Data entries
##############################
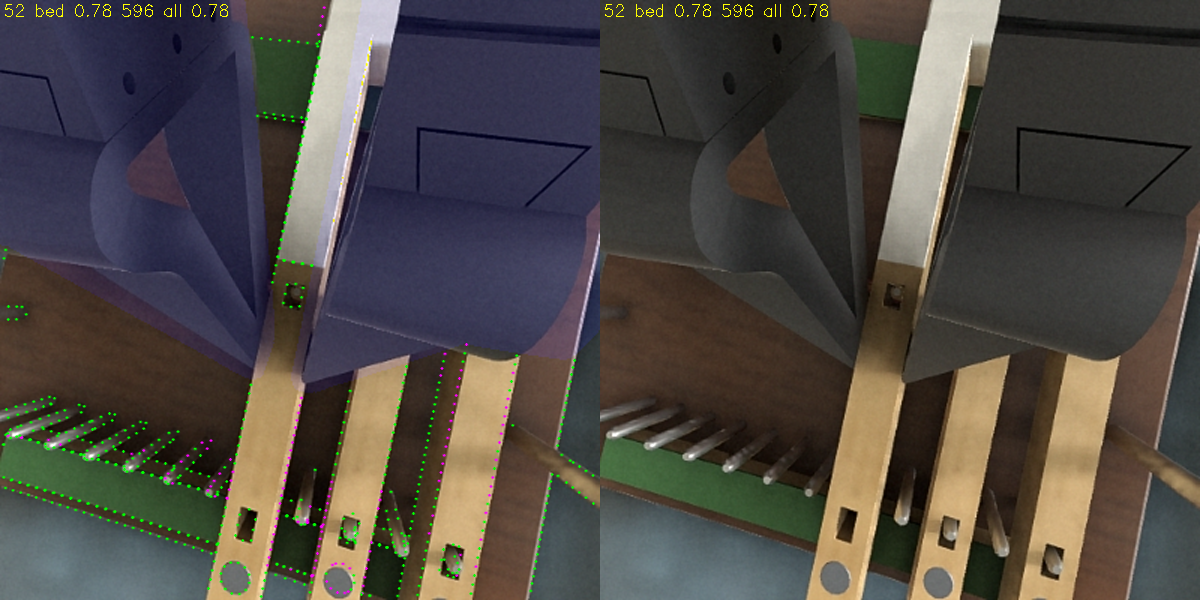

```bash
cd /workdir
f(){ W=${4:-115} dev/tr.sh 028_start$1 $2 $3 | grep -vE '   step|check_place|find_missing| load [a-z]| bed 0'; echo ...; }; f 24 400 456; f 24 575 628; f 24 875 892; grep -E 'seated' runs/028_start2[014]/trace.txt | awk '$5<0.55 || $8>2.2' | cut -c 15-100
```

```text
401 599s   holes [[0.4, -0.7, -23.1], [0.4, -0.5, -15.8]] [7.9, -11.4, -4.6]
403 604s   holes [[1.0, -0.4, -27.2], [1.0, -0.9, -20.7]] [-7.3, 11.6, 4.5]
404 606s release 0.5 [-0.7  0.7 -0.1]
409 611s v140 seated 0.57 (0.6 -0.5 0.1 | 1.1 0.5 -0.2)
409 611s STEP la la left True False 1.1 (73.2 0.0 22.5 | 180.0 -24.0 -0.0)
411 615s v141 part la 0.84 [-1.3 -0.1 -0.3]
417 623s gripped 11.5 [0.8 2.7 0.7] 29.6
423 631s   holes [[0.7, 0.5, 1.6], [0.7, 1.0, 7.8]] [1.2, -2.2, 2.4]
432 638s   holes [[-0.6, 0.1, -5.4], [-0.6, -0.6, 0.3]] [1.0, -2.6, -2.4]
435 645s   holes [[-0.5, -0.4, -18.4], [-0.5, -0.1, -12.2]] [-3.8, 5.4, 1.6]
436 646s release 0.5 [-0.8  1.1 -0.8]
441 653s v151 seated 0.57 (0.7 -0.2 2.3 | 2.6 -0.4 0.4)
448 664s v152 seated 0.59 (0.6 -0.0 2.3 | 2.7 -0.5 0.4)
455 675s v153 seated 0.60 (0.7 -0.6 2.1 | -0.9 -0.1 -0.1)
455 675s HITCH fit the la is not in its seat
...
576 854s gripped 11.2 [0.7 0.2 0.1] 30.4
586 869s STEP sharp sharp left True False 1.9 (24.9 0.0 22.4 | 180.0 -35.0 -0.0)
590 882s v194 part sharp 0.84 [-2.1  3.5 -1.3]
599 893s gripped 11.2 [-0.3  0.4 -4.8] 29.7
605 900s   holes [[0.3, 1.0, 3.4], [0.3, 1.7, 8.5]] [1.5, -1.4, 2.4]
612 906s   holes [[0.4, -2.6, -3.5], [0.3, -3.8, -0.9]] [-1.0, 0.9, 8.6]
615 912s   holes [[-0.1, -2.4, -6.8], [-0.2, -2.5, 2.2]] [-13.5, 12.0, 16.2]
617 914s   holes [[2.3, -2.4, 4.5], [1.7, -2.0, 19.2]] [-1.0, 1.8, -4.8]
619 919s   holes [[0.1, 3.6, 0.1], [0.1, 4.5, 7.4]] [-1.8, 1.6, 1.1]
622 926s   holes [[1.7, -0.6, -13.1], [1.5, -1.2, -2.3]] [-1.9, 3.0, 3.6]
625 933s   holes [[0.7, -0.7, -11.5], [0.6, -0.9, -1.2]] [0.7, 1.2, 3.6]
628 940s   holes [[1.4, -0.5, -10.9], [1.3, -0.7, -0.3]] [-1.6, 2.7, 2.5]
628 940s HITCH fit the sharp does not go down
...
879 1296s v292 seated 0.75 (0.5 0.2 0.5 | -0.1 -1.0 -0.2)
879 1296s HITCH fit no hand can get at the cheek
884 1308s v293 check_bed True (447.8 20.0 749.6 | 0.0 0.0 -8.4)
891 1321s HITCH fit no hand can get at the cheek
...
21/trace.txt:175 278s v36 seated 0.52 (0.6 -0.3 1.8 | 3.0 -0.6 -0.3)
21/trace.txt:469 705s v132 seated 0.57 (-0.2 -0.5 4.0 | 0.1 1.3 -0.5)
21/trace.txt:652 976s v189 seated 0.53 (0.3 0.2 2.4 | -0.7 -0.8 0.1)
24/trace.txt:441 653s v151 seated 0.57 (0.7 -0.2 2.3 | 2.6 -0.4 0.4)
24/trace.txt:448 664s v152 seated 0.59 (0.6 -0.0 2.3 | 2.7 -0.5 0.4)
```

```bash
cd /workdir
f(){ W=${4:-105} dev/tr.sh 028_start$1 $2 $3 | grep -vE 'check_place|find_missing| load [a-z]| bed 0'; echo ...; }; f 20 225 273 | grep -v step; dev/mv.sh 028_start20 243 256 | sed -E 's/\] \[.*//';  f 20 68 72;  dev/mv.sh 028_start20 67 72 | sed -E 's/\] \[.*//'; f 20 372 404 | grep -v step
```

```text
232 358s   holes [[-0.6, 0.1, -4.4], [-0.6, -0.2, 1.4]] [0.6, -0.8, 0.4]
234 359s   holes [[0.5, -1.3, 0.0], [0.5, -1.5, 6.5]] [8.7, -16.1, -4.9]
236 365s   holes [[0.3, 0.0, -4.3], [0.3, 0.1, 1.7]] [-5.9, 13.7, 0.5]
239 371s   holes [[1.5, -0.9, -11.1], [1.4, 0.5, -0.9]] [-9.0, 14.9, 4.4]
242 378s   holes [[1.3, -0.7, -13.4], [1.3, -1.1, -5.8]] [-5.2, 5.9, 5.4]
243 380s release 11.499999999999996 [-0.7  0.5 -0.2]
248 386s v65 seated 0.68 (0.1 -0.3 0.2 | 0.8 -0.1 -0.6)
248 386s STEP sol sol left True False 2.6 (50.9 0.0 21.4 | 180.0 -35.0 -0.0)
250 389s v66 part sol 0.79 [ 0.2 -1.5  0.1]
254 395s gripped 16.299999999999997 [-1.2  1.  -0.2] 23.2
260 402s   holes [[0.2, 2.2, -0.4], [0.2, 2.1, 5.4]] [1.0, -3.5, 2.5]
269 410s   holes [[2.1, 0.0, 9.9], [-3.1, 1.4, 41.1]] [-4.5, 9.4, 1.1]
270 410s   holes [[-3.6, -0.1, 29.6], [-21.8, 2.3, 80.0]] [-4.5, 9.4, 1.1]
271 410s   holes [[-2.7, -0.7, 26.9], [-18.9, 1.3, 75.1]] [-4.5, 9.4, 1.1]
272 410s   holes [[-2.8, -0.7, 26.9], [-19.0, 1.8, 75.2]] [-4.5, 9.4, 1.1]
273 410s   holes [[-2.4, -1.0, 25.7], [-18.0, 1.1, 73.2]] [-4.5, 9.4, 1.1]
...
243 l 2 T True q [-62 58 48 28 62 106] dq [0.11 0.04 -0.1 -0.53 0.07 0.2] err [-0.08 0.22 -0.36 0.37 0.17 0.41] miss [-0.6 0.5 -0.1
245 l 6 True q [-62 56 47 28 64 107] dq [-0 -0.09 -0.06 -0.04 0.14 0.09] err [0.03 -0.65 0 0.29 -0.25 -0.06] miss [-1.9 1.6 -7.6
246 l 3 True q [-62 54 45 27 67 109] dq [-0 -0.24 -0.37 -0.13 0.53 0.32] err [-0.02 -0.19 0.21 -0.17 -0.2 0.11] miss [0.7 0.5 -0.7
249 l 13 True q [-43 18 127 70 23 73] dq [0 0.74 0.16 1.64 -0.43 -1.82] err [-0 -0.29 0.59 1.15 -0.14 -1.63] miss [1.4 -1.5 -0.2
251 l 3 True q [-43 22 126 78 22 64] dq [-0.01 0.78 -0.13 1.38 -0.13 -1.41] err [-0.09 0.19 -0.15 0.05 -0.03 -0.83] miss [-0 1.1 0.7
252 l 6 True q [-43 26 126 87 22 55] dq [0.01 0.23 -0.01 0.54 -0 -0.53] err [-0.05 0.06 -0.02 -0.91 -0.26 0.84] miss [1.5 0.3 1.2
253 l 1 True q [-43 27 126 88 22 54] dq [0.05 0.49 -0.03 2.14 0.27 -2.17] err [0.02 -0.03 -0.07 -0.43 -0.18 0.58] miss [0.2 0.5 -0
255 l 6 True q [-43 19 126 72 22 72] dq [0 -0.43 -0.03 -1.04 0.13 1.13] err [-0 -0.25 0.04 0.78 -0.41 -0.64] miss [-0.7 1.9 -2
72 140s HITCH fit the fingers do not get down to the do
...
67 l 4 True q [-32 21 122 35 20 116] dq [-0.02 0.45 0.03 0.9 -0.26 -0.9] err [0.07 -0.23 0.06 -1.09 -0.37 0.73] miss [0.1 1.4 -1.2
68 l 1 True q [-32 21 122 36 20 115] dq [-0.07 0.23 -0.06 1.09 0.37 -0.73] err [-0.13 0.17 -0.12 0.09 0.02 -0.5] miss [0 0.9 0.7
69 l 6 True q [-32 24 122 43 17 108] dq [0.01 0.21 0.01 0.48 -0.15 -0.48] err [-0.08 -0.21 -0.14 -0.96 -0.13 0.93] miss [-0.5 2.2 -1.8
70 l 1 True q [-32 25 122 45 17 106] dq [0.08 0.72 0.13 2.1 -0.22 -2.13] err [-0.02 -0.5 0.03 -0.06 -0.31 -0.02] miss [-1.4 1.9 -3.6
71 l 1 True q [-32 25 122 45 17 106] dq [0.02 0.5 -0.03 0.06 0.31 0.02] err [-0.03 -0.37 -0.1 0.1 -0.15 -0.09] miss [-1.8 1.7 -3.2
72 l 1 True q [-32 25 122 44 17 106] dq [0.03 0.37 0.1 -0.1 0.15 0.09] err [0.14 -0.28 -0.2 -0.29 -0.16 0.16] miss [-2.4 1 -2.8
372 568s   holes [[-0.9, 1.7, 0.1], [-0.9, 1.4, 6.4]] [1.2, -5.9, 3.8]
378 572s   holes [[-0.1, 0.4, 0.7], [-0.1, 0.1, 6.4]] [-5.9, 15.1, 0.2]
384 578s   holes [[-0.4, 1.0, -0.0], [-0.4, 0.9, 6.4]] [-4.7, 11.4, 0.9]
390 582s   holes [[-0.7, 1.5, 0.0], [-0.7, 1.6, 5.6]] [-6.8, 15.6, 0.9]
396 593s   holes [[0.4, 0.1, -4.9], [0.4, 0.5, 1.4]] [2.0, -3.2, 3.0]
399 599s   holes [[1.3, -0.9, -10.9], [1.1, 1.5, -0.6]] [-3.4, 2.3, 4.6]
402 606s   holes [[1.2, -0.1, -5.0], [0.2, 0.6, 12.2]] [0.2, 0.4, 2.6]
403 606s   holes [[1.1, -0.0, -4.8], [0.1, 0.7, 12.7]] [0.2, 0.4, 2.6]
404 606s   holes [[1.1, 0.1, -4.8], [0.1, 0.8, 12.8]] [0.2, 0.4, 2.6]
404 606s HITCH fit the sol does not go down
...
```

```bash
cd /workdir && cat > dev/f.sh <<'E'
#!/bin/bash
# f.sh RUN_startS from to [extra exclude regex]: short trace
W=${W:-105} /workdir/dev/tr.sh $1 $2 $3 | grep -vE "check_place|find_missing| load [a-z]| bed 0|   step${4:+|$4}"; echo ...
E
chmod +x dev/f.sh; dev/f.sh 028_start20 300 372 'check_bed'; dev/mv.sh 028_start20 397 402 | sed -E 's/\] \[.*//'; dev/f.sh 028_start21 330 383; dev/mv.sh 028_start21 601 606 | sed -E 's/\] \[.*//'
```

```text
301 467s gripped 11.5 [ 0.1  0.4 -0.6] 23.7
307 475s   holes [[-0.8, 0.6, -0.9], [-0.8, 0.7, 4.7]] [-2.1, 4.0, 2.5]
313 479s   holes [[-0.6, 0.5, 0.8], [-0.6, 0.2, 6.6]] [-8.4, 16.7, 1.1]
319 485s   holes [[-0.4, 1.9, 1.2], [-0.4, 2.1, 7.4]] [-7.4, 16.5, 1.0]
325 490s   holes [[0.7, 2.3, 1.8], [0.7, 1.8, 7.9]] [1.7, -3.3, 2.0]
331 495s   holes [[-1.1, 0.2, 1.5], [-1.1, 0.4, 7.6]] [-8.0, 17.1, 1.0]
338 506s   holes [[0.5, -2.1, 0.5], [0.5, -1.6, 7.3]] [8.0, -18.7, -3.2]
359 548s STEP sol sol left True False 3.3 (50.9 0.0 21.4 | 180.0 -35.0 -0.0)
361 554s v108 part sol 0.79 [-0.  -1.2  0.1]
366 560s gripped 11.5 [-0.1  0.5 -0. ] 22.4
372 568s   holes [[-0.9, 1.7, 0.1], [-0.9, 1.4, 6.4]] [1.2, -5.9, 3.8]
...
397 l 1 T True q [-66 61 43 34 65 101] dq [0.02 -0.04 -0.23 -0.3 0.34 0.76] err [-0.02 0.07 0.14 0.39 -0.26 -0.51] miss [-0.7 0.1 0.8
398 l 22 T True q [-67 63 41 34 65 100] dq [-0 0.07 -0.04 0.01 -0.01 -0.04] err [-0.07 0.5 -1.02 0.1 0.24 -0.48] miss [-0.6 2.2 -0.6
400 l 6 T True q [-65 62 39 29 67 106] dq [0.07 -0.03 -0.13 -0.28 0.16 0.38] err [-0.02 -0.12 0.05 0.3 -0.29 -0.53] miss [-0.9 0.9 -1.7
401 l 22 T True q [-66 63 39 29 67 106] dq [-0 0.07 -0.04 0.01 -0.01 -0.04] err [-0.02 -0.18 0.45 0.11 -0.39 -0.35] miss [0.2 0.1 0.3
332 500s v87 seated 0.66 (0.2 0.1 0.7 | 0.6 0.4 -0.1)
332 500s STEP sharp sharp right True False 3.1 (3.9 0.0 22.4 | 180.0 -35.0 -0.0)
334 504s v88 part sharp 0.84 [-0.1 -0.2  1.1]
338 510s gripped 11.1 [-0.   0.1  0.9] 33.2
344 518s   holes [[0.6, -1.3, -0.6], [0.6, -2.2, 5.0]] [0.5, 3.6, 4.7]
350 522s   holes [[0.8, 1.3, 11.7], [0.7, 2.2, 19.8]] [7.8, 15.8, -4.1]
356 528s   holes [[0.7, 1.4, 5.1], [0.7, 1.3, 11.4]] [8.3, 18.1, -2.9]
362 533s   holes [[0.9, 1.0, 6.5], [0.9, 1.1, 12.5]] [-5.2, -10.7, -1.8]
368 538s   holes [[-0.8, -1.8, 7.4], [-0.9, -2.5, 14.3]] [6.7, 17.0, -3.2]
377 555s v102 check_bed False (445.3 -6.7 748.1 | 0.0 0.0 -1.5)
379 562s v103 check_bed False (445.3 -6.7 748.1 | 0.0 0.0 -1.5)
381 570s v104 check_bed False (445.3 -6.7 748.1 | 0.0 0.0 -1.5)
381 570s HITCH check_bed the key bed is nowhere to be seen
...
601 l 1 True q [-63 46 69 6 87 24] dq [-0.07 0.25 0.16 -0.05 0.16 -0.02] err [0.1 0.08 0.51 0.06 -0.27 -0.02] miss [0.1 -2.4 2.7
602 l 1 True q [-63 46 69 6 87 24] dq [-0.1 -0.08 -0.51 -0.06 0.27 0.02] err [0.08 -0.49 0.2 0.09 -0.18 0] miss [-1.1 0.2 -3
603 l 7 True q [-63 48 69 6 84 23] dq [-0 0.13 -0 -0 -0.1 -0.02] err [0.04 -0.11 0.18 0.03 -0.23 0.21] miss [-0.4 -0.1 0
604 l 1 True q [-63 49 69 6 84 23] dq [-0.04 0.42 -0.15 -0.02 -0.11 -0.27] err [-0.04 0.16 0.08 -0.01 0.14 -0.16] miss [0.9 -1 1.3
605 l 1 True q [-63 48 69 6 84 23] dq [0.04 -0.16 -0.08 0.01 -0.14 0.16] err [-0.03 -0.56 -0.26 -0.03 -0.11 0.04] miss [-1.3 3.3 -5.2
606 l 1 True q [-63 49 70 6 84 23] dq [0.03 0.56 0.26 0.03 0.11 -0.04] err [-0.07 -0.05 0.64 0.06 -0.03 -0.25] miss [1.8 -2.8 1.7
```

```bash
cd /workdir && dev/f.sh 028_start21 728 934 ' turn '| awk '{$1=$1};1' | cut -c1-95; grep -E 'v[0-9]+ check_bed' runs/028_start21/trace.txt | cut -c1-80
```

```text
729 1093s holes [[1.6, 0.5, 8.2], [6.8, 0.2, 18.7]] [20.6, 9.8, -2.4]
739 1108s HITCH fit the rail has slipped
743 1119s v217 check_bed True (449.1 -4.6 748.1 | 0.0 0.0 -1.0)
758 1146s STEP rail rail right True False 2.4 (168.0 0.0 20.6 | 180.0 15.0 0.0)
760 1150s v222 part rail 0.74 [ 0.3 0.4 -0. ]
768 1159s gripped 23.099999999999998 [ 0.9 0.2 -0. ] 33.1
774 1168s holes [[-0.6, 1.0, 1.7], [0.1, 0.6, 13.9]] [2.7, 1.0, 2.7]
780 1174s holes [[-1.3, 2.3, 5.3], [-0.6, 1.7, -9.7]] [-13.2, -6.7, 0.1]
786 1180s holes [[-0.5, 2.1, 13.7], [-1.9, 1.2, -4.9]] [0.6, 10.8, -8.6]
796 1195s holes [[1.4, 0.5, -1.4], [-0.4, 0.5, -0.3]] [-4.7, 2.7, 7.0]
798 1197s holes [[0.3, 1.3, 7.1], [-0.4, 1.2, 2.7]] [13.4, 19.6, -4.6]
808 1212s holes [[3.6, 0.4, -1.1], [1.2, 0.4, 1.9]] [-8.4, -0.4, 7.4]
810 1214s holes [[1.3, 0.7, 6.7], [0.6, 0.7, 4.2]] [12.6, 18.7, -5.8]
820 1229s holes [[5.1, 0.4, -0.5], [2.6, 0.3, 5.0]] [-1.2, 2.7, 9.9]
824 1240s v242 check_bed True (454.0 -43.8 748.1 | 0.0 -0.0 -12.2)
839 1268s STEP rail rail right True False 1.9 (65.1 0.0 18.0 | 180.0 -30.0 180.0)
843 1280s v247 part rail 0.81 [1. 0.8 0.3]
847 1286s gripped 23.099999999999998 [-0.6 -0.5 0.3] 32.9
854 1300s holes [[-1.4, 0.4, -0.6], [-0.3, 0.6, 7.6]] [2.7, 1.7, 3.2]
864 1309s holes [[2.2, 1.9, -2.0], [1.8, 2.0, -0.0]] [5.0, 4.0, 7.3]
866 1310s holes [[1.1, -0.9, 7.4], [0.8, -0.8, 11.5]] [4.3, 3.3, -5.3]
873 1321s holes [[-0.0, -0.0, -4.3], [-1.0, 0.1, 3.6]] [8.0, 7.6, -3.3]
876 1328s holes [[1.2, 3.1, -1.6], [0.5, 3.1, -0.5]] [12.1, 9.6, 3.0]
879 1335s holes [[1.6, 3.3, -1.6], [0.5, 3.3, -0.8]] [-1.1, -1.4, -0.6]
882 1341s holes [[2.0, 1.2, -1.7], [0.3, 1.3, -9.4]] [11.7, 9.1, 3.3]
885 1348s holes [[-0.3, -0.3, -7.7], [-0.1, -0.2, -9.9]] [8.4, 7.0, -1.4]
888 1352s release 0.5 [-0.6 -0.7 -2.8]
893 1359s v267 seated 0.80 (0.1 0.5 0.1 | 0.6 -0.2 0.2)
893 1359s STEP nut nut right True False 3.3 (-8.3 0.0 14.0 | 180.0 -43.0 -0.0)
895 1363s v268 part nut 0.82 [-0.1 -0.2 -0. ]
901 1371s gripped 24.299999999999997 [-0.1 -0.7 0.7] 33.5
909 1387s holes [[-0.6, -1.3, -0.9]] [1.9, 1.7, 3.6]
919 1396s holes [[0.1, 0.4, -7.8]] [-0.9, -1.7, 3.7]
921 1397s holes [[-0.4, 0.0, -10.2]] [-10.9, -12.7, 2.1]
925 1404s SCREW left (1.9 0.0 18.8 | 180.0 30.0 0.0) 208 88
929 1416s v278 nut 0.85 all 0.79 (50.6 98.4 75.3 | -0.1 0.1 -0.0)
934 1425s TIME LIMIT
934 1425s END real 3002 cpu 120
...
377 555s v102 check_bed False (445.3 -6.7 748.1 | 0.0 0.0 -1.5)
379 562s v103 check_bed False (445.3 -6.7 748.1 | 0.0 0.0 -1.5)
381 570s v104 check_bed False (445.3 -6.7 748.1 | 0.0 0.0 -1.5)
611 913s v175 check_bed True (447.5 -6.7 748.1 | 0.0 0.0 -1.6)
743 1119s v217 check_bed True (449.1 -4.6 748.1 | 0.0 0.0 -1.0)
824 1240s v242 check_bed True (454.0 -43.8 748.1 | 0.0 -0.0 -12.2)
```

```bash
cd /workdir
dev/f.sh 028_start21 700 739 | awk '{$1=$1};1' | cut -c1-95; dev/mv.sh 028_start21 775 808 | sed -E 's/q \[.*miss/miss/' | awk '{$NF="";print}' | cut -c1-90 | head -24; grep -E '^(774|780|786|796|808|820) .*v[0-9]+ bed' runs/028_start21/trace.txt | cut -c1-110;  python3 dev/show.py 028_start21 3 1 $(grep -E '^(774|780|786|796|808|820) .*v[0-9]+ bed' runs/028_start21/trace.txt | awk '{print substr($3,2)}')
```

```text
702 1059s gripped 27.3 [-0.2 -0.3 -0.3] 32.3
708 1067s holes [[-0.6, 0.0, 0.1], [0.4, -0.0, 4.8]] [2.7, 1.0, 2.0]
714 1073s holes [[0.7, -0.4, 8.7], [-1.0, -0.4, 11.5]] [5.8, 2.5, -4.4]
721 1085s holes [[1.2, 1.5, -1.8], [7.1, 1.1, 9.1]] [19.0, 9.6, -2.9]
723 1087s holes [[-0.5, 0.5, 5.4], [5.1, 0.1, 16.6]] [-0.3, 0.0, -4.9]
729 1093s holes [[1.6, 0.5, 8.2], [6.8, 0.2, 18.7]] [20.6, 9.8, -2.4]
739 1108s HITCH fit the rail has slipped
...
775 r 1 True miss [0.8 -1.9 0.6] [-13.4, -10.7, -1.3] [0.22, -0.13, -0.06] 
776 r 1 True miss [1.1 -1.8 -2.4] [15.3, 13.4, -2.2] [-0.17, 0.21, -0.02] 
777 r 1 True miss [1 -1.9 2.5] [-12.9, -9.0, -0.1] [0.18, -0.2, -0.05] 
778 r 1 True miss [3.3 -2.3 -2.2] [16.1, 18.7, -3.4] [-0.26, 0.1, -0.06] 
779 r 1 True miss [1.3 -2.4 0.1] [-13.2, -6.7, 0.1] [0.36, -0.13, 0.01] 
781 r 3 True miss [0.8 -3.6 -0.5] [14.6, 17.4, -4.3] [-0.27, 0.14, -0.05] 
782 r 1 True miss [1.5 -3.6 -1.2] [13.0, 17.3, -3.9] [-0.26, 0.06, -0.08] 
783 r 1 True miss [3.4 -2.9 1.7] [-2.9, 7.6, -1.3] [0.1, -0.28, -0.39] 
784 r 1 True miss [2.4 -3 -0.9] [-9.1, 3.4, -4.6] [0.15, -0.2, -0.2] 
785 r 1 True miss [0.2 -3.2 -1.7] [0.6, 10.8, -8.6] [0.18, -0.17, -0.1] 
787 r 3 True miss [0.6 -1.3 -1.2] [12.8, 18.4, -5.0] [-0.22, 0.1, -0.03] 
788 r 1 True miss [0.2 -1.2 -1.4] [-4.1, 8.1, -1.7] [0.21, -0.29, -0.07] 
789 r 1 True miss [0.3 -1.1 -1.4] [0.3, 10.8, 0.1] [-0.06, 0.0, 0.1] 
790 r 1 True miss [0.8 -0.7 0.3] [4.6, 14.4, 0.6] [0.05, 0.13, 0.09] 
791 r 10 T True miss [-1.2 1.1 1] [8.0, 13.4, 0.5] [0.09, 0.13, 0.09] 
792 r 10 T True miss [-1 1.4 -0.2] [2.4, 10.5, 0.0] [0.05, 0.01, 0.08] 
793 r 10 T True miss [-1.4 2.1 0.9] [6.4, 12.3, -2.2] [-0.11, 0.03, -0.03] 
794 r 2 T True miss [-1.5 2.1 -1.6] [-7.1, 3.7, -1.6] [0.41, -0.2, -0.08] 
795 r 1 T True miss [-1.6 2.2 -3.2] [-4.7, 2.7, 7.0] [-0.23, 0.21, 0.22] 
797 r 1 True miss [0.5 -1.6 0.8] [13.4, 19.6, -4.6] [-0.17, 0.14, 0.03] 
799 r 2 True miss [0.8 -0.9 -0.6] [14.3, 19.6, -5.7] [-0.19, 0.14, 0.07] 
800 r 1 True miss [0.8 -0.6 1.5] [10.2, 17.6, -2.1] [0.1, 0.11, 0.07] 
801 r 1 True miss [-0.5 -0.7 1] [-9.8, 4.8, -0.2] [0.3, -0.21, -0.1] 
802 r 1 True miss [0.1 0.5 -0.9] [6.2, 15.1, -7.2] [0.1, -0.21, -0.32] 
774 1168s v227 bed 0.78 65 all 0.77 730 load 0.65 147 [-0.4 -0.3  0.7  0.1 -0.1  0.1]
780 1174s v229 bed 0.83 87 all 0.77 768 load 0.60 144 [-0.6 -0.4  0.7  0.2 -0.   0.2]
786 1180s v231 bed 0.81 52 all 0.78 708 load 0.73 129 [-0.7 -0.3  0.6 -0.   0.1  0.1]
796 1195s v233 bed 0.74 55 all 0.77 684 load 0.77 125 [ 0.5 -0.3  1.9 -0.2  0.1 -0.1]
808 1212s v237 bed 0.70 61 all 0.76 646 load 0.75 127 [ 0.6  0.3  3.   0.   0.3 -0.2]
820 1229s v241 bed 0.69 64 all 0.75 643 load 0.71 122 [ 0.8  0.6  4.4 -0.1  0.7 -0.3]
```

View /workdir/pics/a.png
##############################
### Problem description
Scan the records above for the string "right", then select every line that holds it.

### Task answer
332 500s STEP sharp sharp right True False 3.1 (3.9 0.0 22.4 | 180.0 -35.0 -0.0)
758 1146s STEP rail rail right True False 2.4 (168.0 0.0 20.6 | 180.0 15.0 0.0)
839 1268s STEP rail rail right True False 1.9 (65.1 0.0 18.0 | 180.0 -30.0 180.0)
893 1359s STEP nut nut right True False 3.3 (-8.3 0.0 14.0 | 180.0 -43.0 -0.0)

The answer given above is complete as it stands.